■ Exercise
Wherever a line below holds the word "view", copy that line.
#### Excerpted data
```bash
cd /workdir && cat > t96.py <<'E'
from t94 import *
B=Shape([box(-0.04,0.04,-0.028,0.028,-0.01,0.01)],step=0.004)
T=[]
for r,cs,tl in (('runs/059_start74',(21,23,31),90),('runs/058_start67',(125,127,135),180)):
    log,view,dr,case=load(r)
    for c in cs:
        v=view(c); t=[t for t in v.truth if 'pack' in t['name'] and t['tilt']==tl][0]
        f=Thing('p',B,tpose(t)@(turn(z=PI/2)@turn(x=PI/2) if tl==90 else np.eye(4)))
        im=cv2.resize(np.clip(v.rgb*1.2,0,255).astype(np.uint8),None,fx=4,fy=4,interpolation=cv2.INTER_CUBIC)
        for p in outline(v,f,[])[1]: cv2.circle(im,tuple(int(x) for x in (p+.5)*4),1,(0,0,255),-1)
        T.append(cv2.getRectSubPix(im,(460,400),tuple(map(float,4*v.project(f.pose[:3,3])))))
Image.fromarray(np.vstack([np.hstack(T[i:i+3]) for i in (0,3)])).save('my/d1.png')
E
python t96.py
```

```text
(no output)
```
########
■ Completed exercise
    log,view,dr,case=load(r)
        v=view(c); t=[t for t in v.truth if 'pack' in t['name'] and t['tilt']==tl][0]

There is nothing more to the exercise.